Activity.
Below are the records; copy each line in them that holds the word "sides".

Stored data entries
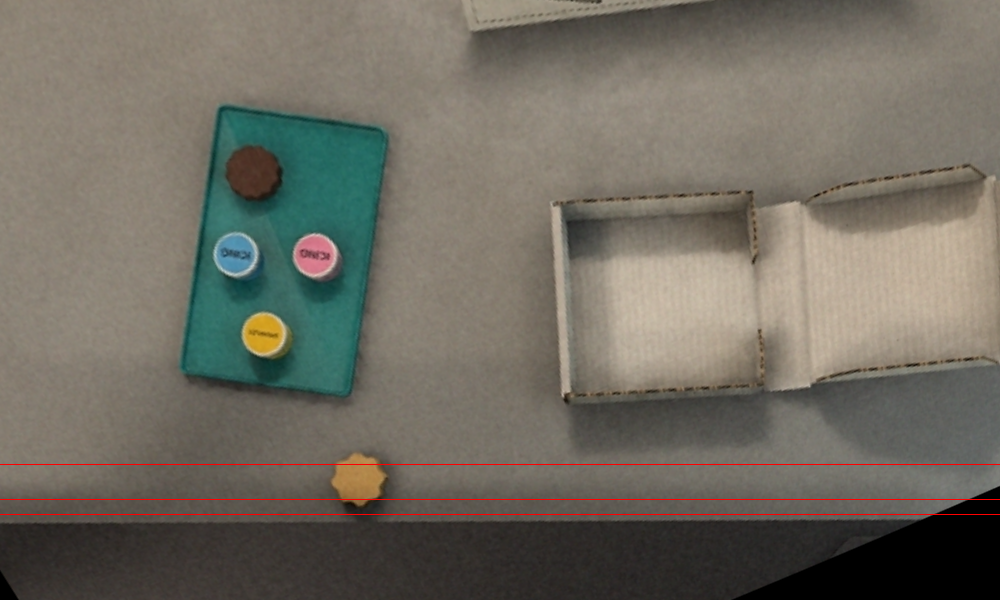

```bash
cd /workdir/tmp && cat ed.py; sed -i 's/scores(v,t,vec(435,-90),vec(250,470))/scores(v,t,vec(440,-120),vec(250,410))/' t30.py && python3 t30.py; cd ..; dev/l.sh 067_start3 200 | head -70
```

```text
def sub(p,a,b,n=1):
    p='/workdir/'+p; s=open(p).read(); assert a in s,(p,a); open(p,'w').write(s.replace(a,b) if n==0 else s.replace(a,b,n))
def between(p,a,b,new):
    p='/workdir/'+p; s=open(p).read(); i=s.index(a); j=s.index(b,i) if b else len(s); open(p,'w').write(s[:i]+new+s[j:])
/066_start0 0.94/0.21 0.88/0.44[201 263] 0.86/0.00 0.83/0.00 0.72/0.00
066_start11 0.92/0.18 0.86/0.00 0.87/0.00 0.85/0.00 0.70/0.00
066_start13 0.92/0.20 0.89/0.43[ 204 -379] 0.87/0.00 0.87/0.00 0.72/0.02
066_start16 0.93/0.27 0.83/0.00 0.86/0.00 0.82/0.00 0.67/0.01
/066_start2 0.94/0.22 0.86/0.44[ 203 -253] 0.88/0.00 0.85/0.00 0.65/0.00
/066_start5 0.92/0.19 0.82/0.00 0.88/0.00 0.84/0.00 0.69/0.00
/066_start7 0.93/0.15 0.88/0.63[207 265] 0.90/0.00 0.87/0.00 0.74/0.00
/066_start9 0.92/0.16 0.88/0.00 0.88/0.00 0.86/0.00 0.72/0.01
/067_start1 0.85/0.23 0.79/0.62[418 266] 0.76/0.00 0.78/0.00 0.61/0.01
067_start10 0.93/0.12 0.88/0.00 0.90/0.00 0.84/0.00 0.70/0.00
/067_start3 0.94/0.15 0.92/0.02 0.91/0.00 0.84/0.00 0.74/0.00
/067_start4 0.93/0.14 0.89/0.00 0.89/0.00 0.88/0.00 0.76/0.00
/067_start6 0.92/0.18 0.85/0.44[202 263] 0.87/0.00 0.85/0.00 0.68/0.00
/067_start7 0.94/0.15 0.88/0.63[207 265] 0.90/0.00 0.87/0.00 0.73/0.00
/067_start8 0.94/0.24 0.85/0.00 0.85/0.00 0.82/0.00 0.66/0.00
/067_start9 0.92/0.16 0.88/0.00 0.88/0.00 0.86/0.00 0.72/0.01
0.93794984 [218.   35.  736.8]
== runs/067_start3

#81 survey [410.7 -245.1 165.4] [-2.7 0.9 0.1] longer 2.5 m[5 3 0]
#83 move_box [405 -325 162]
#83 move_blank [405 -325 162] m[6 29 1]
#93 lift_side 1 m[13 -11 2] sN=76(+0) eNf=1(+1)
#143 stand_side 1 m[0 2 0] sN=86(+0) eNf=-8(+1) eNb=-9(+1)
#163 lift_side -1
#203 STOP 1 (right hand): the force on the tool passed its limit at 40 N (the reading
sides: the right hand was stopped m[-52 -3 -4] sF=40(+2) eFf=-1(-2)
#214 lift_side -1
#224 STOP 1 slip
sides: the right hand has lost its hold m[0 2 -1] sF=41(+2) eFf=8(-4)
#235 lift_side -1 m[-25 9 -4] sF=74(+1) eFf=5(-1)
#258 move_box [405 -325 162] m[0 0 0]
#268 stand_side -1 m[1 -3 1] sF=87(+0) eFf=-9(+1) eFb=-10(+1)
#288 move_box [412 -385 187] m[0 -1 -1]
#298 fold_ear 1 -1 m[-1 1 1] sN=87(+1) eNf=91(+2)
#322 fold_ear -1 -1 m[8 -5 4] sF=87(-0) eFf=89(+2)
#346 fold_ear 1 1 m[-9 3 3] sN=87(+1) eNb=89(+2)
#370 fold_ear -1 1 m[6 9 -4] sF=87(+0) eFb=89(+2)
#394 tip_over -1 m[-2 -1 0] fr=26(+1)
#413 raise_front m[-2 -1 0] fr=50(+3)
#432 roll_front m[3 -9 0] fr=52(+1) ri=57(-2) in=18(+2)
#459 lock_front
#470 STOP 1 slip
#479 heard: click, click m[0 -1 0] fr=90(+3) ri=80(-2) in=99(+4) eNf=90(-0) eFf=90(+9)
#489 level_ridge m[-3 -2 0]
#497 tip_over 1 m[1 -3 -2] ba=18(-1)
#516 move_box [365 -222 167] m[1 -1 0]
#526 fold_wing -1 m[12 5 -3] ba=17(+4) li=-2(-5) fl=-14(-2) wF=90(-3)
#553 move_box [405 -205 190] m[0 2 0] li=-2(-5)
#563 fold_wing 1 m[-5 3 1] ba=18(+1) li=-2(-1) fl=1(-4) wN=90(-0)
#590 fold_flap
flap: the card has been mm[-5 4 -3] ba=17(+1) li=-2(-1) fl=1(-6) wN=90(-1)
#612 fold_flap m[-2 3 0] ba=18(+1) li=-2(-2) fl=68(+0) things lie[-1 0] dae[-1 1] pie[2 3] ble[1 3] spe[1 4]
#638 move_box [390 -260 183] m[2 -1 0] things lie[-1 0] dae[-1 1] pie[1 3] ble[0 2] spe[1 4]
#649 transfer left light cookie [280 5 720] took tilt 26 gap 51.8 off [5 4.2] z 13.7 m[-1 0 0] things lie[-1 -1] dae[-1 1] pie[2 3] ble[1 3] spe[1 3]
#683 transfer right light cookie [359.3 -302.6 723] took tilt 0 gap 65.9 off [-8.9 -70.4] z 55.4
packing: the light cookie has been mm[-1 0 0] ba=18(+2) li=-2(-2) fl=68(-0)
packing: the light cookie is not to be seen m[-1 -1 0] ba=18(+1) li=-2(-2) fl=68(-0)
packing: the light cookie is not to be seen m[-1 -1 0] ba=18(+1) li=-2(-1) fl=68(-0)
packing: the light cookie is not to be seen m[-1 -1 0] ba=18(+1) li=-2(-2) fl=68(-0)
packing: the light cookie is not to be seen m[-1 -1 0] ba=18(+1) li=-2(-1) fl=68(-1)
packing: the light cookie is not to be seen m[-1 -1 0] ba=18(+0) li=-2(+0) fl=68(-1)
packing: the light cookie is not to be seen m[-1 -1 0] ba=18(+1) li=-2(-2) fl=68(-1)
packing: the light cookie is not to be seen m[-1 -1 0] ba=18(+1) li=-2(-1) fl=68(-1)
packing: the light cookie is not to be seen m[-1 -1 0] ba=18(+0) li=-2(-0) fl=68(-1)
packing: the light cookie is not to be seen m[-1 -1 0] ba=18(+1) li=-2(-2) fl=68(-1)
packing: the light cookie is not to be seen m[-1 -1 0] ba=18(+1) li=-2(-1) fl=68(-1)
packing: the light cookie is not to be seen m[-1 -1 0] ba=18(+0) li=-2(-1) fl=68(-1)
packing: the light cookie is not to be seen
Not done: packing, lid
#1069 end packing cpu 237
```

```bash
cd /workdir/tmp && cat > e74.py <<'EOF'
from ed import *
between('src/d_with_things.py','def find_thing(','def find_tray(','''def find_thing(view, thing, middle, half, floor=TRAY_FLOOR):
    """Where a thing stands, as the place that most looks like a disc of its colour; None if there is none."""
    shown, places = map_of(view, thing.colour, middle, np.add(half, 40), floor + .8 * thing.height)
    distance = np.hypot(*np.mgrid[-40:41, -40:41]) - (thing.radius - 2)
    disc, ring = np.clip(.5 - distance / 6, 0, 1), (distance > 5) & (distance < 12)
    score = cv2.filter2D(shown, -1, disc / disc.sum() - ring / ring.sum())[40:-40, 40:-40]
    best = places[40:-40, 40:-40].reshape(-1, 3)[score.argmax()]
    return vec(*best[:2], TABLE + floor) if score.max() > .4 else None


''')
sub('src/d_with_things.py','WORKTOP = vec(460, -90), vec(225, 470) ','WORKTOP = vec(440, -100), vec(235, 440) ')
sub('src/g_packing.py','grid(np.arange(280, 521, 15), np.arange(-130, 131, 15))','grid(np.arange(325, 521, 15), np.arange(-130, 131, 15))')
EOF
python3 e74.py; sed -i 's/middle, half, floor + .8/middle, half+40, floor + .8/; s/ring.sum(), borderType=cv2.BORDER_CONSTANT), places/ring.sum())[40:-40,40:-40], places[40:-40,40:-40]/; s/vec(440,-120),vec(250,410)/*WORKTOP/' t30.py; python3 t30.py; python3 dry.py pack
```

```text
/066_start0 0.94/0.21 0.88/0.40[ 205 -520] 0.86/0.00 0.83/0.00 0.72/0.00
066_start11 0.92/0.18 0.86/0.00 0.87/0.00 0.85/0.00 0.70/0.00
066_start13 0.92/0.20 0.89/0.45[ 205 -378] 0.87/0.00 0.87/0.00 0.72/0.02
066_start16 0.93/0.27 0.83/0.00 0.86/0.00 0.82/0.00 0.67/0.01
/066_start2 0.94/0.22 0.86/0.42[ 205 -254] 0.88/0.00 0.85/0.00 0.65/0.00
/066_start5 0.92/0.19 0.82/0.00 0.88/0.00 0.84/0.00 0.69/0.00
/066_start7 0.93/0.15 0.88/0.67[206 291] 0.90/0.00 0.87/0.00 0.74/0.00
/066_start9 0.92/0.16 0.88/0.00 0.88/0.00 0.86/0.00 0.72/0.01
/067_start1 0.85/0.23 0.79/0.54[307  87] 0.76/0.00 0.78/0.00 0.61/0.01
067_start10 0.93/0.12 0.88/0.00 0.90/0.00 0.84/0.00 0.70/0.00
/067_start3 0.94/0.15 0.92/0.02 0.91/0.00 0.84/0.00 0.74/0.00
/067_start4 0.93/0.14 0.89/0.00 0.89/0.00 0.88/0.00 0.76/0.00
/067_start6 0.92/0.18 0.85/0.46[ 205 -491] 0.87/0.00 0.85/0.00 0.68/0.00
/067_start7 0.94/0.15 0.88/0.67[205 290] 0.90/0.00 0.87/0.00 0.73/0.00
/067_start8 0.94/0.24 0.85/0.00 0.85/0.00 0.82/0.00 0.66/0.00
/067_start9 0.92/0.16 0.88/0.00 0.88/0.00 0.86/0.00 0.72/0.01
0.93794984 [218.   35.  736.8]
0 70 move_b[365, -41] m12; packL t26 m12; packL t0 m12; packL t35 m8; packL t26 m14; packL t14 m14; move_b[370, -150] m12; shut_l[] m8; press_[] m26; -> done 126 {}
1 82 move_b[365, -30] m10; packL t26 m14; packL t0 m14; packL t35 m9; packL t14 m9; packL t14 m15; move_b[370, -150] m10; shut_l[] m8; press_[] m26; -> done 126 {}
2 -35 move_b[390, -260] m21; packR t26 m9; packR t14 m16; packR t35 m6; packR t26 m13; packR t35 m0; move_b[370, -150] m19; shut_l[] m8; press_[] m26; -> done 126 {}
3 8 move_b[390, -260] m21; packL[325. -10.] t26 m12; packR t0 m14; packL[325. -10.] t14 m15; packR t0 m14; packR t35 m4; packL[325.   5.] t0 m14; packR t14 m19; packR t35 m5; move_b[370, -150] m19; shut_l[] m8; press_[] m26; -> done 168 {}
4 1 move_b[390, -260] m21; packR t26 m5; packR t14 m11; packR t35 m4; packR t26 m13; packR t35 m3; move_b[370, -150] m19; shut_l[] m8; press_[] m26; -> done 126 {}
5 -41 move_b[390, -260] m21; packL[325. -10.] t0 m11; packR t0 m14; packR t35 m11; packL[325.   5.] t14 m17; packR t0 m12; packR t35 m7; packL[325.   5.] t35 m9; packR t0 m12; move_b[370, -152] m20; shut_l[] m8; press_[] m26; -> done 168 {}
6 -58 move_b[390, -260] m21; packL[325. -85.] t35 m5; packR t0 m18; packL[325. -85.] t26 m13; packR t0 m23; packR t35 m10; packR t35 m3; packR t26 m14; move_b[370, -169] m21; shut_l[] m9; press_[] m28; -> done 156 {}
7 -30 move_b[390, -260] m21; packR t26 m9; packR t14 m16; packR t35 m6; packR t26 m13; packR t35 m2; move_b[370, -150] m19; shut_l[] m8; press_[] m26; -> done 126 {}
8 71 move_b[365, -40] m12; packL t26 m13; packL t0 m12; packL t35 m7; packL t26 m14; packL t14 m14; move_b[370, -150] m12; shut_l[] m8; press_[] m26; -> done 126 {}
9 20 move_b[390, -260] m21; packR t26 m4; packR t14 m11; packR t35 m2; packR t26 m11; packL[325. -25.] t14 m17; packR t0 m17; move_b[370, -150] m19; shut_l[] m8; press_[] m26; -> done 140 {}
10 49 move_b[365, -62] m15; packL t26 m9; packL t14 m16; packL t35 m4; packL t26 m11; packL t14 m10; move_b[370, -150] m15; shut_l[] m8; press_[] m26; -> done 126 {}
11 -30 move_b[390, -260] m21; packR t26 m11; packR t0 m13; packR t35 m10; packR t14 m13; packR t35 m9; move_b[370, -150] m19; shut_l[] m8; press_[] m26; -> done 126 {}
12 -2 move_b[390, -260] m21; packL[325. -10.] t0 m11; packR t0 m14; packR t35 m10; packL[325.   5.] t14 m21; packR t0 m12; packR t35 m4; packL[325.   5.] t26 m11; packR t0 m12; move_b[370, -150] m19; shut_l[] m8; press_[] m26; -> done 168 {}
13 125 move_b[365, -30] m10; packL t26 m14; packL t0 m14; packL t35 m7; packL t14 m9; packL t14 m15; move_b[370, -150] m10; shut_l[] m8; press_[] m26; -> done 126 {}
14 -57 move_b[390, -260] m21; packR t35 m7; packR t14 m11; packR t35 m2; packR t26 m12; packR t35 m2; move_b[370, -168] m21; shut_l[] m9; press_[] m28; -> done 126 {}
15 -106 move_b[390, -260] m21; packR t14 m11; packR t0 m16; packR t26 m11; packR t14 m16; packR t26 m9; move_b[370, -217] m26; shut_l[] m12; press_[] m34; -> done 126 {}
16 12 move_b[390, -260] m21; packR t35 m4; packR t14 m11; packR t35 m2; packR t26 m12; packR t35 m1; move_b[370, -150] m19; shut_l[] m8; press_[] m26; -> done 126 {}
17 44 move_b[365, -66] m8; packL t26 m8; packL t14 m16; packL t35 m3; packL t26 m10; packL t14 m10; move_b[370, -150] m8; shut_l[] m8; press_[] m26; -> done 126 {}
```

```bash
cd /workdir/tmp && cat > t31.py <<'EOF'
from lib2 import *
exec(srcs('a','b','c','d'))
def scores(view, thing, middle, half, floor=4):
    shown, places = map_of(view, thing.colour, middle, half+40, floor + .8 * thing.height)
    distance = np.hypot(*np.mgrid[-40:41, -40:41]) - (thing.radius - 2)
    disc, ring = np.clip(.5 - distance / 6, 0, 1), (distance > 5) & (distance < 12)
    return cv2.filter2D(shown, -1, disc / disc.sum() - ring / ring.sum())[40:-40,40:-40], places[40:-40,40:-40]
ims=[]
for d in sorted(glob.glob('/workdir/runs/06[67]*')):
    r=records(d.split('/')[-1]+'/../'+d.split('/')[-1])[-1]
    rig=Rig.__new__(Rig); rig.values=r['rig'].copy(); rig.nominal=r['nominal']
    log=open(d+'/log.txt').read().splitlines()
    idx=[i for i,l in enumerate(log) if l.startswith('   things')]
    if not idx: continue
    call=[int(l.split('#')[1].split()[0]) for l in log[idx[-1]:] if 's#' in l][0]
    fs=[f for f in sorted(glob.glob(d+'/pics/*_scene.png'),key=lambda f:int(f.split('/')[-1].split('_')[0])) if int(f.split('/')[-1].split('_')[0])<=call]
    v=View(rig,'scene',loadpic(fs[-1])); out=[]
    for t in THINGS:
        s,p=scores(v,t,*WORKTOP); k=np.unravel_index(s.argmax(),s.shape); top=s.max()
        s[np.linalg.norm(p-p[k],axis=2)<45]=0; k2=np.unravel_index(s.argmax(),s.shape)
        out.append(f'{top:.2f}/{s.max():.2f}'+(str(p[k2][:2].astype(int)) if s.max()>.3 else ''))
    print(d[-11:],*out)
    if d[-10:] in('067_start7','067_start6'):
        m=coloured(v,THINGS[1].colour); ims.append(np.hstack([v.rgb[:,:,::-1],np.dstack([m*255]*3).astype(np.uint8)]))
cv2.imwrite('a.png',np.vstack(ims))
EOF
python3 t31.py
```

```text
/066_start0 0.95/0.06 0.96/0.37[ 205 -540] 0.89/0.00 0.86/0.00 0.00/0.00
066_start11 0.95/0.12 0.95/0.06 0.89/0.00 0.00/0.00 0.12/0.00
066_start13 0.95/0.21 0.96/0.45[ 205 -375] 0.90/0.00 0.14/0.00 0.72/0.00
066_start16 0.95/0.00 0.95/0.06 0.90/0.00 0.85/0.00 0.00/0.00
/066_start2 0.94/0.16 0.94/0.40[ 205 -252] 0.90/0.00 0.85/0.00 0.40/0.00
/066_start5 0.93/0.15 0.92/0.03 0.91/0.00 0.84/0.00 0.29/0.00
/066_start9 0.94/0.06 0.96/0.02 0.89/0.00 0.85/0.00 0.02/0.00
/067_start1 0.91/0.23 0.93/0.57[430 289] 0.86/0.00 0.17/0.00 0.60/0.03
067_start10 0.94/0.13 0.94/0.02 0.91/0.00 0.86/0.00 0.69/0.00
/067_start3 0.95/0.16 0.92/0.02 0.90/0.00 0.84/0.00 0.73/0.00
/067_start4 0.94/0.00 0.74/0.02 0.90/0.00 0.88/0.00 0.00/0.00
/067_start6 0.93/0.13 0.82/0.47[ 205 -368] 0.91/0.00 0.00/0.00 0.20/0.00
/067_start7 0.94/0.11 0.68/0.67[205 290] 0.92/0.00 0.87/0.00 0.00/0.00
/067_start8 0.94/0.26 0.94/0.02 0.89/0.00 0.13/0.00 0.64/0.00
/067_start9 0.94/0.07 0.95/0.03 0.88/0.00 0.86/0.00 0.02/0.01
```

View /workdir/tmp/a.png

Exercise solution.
sides: the right hand was stopped m[-52 -3 -4] sF=40(+2) eFf=-1(-2)
sides: the right hand has lost its hold m[0 2 -1] sF=41(+2) eFf=8(-4)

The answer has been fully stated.